The question that the Sharjeel Imam brand of politics brings to the fore is whether it represents religious fundamentalism or a legitimate hurt over being systematically sidelined and left without a sense of dignity and worth due to being Muslim. Is Imam’s pitch for an exclusive Islamic identity—where he wishes the majority and relatively-privileged Hindus to join the protests on his terms, including the religious slogans—a push for universal justice and dignity? Or is it exclusivist and is he arrogating hegemony unto himself? Does Imam have a real-time choice outside of this kind of religious assertion so that he is not merely counted as a citizen but also respected for being a Muslim?

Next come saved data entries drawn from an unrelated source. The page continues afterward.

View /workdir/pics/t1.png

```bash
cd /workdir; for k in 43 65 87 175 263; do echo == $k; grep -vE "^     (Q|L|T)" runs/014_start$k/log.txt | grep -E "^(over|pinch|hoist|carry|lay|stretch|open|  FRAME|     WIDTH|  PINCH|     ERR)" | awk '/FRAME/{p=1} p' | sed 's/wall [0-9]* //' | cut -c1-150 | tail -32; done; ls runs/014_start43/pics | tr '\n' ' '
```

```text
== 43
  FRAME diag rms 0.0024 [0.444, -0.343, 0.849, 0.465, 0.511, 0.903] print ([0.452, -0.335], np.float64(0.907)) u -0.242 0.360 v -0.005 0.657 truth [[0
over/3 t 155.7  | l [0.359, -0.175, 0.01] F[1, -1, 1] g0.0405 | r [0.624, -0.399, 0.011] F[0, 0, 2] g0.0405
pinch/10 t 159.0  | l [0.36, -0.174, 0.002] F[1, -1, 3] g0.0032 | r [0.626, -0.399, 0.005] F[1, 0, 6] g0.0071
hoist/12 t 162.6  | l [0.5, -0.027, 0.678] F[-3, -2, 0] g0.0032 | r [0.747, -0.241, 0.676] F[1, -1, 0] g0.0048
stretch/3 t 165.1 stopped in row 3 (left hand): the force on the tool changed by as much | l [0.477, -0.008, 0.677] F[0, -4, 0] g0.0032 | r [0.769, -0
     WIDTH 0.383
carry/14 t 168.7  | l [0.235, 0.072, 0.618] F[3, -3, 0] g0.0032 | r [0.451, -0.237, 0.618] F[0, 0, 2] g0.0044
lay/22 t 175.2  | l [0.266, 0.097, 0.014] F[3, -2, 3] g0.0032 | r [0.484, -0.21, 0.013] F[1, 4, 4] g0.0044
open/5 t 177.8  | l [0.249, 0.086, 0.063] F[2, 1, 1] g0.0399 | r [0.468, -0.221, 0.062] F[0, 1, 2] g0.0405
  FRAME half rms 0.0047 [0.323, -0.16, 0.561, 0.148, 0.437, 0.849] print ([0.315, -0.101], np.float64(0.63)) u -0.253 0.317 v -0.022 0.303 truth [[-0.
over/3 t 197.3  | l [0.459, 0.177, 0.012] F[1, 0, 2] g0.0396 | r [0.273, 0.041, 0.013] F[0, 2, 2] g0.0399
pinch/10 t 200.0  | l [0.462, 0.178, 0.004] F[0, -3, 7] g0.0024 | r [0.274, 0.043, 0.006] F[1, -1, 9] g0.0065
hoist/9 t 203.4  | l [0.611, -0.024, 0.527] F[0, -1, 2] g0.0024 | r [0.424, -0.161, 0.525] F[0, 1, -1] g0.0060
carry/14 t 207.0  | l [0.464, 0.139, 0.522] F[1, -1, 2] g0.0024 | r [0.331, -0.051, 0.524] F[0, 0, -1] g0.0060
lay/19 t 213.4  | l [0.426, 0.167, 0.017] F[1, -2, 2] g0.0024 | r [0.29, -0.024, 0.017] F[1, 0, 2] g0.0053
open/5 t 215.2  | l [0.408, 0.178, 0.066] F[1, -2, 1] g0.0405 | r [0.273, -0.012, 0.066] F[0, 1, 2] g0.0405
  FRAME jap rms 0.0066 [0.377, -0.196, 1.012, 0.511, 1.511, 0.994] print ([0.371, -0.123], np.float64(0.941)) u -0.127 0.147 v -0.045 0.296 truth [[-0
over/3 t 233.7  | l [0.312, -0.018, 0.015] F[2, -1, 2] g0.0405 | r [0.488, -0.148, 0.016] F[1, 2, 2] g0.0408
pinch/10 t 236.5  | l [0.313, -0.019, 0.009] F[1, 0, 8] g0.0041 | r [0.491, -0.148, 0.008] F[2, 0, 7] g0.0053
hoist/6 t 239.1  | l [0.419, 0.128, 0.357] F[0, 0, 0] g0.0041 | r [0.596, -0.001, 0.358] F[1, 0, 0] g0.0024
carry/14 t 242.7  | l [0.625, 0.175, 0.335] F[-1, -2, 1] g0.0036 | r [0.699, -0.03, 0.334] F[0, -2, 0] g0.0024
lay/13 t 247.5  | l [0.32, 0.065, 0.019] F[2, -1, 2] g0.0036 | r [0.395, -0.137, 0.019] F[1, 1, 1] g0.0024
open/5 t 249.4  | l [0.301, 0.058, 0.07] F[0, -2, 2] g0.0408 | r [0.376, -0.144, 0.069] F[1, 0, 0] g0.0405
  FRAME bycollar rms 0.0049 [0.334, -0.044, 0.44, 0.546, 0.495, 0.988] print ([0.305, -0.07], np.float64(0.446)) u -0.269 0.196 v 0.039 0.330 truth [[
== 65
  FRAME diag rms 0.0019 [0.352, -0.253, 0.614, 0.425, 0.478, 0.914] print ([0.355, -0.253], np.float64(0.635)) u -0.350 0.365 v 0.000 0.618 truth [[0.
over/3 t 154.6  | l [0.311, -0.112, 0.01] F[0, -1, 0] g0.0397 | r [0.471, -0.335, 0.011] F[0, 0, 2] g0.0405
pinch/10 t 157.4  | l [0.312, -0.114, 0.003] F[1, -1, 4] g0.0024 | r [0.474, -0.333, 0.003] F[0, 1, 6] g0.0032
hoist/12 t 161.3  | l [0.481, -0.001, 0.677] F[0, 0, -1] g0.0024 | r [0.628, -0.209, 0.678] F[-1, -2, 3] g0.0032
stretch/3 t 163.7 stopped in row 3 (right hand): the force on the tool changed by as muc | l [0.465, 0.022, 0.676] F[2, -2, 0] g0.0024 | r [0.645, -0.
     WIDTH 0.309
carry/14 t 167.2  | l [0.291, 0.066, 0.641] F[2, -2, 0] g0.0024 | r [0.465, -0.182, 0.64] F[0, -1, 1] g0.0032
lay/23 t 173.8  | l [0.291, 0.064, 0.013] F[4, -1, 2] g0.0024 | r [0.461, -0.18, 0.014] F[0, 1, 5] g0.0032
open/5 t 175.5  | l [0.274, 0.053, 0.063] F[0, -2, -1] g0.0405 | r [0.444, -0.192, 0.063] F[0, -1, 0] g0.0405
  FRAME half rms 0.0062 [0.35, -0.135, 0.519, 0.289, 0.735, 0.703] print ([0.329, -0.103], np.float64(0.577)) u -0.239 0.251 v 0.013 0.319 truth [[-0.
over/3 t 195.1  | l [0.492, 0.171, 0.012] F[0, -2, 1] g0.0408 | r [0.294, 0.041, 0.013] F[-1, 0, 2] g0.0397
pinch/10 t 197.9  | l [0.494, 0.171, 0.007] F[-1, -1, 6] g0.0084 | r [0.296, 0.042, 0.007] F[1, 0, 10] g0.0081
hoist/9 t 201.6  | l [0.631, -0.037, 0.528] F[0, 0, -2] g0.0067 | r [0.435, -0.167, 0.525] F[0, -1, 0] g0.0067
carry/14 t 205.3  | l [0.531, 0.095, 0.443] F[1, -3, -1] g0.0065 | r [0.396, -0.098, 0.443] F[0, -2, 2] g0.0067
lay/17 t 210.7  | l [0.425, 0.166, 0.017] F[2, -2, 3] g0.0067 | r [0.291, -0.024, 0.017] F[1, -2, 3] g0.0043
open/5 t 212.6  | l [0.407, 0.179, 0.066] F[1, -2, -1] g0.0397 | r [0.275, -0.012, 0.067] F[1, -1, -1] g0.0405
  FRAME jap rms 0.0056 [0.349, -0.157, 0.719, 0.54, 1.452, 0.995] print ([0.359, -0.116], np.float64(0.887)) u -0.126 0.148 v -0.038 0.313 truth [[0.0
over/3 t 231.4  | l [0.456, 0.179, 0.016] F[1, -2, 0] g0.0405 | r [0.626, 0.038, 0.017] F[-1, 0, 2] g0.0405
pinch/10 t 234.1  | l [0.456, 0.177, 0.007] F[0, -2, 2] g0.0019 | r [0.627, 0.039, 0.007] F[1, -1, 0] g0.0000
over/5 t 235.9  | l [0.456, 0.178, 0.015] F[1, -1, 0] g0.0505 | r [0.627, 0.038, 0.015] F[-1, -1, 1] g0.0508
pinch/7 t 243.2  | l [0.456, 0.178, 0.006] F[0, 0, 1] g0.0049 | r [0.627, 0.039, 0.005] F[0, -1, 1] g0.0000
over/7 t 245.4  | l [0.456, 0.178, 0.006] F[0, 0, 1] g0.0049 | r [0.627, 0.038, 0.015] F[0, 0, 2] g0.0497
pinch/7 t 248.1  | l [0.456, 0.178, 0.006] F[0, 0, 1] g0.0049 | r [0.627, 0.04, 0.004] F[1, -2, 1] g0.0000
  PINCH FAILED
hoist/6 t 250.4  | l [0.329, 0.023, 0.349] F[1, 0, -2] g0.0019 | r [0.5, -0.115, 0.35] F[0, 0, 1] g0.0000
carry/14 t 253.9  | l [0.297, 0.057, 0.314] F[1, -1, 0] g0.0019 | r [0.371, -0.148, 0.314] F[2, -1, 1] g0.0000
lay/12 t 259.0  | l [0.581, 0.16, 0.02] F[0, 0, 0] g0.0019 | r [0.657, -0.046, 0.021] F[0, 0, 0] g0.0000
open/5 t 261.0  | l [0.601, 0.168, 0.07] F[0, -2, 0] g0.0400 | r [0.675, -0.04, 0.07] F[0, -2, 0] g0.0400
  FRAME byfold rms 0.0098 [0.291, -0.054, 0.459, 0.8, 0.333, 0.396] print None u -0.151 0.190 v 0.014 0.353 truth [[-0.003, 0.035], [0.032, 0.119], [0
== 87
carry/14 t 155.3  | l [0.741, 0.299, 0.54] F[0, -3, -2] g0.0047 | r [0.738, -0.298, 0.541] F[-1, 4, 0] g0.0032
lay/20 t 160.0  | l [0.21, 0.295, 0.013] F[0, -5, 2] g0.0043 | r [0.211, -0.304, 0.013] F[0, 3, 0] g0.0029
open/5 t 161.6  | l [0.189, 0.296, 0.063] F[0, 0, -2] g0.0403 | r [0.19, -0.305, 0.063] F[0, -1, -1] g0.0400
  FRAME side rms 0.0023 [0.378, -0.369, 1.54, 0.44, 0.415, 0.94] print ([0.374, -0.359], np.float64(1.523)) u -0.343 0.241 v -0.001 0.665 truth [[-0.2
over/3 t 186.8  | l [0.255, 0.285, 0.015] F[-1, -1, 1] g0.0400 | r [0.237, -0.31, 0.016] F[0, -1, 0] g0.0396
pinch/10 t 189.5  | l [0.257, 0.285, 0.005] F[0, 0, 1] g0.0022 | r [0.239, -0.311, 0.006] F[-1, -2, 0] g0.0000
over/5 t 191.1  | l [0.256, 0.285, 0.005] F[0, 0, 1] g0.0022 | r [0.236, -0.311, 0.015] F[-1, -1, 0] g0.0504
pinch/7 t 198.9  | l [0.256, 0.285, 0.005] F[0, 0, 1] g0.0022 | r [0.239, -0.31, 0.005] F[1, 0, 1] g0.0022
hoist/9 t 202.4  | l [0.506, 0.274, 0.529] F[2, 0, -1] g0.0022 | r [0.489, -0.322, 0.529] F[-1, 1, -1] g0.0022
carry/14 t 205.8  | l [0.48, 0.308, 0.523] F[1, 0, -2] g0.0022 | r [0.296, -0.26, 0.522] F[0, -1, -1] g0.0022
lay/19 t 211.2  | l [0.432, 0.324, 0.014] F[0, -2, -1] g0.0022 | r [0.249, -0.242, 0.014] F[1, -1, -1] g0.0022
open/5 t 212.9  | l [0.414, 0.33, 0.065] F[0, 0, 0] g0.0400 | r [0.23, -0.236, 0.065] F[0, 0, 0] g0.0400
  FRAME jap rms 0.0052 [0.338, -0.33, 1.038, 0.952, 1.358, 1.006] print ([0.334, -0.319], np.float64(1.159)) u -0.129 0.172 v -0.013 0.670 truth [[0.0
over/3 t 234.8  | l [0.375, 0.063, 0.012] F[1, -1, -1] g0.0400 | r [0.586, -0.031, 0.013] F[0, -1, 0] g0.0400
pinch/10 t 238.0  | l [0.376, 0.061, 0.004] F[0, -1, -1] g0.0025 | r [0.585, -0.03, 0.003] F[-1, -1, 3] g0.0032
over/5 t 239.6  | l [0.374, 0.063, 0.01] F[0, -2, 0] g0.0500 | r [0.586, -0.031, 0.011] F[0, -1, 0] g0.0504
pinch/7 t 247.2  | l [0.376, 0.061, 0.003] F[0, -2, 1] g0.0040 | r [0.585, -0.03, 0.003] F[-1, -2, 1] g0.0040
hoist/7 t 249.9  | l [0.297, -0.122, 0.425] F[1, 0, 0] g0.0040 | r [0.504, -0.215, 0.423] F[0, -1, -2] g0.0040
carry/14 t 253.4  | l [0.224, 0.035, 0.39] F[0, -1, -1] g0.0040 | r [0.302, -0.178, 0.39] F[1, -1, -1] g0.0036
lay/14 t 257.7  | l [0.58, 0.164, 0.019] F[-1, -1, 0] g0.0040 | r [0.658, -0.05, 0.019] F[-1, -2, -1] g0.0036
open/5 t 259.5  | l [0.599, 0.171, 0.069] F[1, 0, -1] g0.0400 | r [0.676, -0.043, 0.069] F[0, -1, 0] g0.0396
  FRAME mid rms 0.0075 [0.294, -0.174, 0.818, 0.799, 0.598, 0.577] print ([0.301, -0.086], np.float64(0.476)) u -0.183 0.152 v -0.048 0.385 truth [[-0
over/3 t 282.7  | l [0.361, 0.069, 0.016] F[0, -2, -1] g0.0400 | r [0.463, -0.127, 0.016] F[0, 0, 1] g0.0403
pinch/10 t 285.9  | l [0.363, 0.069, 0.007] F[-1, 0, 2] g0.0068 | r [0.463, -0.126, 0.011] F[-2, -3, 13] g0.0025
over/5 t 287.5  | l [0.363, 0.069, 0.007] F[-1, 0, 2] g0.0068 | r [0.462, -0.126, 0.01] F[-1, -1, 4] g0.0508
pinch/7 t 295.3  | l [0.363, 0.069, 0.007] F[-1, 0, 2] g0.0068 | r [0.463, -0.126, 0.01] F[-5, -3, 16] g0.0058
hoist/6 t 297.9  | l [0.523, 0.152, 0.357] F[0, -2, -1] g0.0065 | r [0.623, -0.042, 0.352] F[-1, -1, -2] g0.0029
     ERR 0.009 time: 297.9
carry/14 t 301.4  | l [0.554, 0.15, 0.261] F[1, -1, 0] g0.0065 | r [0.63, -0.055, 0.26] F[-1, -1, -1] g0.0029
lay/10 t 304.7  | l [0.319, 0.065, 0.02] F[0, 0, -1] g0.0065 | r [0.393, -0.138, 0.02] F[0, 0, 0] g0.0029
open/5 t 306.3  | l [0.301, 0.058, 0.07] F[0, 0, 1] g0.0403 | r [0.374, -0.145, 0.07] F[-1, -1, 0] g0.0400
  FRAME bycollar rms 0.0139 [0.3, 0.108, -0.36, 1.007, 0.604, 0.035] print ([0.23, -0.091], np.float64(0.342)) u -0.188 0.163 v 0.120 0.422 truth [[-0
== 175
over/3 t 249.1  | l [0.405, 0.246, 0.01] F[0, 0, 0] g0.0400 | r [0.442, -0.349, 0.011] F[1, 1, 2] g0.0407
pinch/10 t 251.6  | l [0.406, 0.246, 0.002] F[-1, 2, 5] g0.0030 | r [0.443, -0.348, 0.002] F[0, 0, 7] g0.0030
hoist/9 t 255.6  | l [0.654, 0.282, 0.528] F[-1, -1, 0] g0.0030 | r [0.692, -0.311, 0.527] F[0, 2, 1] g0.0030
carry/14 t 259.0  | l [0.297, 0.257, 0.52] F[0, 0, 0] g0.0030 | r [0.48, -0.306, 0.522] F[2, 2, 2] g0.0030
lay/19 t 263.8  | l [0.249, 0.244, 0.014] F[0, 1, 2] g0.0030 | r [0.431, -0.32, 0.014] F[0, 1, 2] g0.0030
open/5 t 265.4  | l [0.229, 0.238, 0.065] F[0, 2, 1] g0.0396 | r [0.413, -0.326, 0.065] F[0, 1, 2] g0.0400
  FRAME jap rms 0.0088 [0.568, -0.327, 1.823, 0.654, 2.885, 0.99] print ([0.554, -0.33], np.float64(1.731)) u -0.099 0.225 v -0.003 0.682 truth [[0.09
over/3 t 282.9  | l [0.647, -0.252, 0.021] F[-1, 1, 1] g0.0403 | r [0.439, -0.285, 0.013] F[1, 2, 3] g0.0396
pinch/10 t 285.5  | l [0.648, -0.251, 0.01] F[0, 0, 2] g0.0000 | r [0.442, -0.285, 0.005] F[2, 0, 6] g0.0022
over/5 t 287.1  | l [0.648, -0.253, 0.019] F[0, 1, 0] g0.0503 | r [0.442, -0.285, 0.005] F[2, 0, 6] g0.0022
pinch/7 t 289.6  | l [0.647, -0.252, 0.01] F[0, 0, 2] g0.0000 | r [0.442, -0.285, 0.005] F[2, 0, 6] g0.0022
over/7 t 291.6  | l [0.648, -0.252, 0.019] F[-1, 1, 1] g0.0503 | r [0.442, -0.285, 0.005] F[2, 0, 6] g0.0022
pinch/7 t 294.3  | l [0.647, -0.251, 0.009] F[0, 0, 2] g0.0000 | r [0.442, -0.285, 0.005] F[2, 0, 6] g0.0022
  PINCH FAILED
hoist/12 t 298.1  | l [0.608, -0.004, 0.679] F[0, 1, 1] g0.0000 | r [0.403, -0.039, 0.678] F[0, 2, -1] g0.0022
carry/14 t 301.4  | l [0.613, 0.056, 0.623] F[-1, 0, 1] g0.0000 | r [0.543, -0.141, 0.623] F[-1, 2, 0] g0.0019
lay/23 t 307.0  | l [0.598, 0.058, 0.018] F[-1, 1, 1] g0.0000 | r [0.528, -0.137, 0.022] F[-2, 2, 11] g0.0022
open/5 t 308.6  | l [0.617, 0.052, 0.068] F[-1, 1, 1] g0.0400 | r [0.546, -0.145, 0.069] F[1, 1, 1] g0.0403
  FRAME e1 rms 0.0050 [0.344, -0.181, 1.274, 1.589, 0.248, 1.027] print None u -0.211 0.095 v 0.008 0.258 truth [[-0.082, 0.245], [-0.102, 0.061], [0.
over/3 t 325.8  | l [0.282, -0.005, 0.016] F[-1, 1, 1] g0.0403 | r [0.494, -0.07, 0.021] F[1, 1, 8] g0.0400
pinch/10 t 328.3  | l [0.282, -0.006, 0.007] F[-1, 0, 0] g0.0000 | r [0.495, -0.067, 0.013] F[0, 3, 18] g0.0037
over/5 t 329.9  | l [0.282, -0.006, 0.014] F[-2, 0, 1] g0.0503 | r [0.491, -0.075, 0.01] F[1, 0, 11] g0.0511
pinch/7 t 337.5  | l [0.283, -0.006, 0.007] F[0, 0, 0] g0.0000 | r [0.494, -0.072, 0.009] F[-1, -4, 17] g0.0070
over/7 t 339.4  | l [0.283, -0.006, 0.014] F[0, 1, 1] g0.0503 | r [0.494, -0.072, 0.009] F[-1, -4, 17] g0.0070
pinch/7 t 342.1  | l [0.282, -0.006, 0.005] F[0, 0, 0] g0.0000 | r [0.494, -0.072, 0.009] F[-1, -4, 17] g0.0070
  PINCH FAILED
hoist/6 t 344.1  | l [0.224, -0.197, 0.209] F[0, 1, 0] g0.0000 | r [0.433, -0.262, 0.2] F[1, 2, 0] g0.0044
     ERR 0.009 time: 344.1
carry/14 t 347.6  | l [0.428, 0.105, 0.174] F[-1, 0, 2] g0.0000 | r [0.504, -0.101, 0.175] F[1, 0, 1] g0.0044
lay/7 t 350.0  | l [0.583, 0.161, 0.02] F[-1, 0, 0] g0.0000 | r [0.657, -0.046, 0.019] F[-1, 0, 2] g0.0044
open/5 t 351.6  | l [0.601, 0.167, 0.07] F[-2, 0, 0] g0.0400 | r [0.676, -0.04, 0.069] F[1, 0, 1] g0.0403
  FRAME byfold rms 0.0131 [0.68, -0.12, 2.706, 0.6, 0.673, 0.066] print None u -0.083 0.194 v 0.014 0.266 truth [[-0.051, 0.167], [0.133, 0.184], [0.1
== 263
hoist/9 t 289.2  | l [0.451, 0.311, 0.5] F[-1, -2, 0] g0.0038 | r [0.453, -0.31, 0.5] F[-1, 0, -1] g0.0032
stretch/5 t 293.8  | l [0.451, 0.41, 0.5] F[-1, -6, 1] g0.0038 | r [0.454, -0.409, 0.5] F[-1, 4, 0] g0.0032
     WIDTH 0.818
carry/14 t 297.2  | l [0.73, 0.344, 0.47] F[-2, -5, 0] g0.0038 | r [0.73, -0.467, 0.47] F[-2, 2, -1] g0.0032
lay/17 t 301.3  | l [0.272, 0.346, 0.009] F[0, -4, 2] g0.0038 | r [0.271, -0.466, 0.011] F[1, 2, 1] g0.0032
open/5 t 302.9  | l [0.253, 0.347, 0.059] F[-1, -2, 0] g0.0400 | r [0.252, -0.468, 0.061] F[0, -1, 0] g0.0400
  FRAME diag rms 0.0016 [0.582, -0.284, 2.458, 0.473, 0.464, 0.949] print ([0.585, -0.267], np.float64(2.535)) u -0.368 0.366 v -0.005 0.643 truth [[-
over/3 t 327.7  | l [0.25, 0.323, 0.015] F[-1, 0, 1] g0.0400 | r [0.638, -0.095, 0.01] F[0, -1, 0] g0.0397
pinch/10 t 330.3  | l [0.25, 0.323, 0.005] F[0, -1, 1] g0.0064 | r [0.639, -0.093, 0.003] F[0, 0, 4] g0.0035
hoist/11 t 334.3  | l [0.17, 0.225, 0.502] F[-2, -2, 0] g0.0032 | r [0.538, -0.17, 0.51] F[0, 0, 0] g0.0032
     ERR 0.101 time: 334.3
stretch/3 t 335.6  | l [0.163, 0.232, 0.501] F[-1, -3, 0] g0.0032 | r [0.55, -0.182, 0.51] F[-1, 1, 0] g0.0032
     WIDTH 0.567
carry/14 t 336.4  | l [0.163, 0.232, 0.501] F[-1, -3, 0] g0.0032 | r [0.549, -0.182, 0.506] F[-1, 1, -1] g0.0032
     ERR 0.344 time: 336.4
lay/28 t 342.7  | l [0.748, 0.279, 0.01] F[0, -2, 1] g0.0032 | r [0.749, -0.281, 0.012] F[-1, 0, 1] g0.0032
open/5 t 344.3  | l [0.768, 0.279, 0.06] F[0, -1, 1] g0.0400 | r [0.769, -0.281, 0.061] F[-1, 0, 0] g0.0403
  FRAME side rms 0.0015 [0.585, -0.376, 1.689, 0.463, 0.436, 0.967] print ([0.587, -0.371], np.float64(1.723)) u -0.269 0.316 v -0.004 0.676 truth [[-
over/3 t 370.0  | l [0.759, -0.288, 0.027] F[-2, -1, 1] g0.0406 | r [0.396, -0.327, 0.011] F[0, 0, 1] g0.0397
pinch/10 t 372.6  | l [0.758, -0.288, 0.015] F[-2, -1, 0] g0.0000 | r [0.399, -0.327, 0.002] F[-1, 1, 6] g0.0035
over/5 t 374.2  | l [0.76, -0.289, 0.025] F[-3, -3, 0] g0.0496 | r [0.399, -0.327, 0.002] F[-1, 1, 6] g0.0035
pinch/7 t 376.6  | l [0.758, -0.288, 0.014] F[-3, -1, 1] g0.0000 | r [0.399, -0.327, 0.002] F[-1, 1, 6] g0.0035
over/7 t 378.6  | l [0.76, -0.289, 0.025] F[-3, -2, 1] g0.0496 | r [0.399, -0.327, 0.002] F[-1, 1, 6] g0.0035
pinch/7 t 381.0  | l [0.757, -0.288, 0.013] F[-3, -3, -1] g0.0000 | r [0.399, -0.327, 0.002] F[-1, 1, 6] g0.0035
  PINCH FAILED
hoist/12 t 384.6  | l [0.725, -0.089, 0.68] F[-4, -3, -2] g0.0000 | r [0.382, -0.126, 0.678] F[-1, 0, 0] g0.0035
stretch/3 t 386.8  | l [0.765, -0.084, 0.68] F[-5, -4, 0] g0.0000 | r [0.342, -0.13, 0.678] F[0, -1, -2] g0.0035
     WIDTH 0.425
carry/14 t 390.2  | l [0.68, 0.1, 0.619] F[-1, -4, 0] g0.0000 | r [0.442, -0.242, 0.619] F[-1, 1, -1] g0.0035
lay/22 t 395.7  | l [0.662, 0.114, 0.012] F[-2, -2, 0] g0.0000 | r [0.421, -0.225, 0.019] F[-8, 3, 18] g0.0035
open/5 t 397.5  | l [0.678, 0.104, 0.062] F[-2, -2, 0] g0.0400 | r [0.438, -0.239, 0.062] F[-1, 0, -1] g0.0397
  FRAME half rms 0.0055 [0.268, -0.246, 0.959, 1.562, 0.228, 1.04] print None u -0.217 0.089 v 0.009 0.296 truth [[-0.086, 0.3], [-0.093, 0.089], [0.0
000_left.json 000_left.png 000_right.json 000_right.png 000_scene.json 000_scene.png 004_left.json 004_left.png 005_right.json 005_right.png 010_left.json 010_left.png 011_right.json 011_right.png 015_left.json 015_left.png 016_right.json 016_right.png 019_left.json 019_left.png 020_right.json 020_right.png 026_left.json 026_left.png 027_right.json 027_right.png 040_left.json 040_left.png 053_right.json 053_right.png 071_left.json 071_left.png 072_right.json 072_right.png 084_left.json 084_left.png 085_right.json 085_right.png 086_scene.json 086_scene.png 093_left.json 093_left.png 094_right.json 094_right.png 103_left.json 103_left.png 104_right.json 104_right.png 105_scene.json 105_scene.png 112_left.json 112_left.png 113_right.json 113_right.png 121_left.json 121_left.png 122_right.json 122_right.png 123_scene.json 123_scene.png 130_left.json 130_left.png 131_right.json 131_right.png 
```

What we are witnessing is a result of a historical lag and continuing social hierarchies. The assertion of identities that looks necessary to breach the sanitised-secular spaces is born out of losing faith in progressive-secular politics for not delivering what it promised. Yet, it is also reproducing the same dynamics of distrust and exclusivity that the hegemonic discourse had imposed.

It is this impasse and circularity that is handsomely aiding the militant and intolerant brand of Hindutva politics. Intolerance has become a universal language against the past, cutting across castes, classes and religions. It has come to be the only way one can register ones presence as part of a political community. As long as we do not find a way to separate legitimate concerns of dignity and identity from overtly sectarian and hegemonic intolerance, we will continue to move towards a failed democracy, whether in the fold of current Hindutva brand of politics or some other kind of a degenerative anarchy.

The author is associate professor at the Centre for Political Studies, JNU. The views are personal.